Some people have this misconception that if you're professional, you'll respond to absolutely everything. I'd argue the opposite is true, and that anyone who has the time to respond to every email, PM, IM, etc that they receive has too much time on their hands and therefore isn't doing enough to market themselves and network effectively.

I don't think some people know how much time it really takes to do these things when there's a constant demand.
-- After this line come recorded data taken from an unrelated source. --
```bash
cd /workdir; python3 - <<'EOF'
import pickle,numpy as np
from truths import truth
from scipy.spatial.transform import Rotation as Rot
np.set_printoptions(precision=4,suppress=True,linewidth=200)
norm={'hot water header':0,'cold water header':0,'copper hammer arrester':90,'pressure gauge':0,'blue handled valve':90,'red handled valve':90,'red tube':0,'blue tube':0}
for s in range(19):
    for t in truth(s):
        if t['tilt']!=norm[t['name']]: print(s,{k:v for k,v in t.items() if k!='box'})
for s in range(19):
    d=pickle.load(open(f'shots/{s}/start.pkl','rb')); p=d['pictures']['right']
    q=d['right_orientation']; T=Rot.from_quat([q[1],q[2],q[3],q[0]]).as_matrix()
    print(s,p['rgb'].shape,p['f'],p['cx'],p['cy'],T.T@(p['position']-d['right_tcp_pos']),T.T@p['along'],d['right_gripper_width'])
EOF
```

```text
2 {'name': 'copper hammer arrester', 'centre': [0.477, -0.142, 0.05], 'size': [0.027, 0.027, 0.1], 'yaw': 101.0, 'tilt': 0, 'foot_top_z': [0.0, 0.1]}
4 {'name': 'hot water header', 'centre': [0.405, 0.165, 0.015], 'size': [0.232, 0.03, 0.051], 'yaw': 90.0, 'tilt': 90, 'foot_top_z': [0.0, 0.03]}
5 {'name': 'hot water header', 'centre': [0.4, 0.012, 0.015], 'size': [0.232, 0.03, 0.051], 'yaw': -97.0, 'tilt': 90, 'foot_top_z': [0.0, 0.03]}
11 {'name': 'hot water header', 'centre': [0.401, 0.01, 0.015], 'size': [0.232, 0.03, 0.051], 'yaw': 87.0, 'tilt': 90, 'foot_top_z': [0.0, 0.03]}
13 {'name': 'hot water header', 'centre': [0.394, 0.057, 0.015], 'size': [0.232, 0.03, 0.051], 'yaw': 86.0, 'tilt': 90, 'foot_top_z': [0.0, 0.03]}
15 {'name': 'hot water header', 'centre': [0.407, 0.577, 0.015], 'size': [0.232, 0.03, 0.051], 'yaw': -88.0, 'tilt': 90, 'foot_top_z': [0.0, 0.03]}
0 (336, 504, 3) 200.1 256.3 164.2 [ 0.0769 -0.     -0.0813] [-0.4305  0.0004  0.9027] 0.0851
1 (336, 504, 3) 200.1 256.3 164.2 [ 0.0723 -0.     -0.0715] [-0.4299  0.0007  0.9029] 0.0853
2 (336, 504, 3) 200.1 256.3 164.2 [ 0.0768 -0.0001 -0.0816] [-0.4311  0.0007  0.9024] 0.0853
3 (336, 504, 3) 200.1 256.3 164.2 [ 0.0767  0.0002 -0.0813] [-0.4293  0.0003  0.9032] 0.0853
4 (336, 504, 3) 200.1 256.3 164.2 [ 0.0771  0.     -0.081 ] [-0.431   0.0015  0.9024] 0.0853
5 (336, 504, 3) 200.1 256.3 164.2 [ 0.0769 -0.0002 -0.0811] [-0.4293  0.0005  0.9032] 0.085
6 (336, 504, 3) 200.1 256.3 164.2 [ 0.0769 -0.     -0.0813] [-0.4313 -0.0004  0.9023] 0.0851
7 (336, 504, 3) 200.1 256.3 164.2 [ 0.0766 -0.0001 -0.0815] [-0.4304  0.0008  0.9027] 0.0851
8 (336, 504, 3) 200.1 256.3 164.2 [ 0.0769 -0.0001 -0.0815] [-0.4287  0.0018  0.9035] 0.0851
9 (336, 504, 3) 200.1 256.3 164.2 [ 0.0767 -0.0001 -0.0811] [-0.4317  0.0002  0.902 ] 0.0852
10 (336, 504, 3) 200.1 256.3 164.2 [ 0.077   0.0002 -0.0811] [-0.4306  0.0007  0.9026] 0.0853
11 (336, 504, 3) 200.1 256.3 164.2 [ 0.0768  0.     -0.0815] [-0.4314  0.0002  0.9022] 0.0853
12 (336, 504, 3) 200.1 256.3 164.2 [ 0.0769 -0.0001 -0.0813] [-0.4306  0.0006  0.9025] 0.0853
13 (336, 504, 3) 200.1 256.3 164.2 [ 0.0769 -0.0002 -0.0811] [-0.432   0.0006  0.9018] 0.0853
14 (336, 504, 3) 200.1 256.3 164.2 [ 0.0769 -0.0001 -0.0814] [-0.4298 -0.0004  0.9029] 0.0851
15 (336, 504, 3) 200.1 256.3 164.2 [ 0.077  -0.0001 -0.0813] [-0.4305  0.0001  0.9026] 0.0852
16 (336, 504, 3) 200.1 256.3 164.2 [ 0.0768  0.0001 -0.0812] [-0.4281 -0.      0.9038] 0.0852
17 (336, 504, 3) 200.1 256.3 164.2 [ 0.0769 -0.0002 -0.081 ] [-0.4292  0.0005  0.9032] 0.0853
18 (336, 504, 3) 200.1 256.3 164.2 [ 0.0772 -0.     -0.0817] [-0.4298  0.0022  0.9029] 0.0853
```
It's easy to say, "Well you could have sent me a note saying you couldn't take the project." If I did that for every project I turn down, or simply acknowledged every message, I'd have no time for my client work, site development, or anything else that earns my income.

I know there are plenty of people who have a significantly greater demand on their time than I do, and I've yet to meet one who responds to everything, manages a full work load, and still has time for all their marketing, financial, and other administrative tasks all during the course of their regular work week (the ones who do are often the ones who neglect a lot of those financial, marketing, and other admin duties, leaving them "extra" time).

Here's what I'm looking at on an average work day (weekends get totally overrun half the time):

  • Anywhere from 5 to about a dozen requests for information about press releases.
  • Usually a request or two to have me look over a press release before someone submits it (something I charge for unless in a public forum where others can learn, so I ignore many of these too) - I get a handful of these scattered throughout each week.
  • 2-3 dozen legitimate emails about services or questions about one of my sites.
  • A few hundred to a few thousand spam messages I have to dig through (because I work with musicians and a lot of their messages get spam-blocked, I can't keep my filters high; every time I try I end up getting letters, phone calls, comments, etc. whining that they can't reach me to find out if I'll work with them or do a write-up on them).
  • At least a dozen or so news forwards from a few colleagues on issues in the PR industry, new media, etc. which I evaluate for my PR blog and commenting for my online networking efforts.
  • Anywhere from one to quite a few emails from colleagues wanting to chat privately about work issues.
  • Several back-and-forth messages between myself and clients on current projects, submissions of work, reviews and edits, follow-up questions, invoicing questions, etc.

On top of that, I'm doing client work, blogging, revamping my business site and two other sites, writing an e-book, commenting on blogs for networking, posting in forums and getting started on an industry white paper about some current relevant issues for marketing purposes, and trying to do it all while maintaining my sanity and keeping enough "me time" like a normal human being so that I don't burn out.

So while I understand the frustration as someone who struggles to keep contacts moving on interview fronts, who struggles to keep in touch with colleagues, and who struggles to their clients to respond about their own projects, I'd also ask that people emailing solo professionals be a little bit more patient and understanding in this instant gratification world when it comes to the reality of not being able to respond to absolutely everything all of the time.

So, what are your thoughts on responses, and do you feel like you have to respond to every message you receive?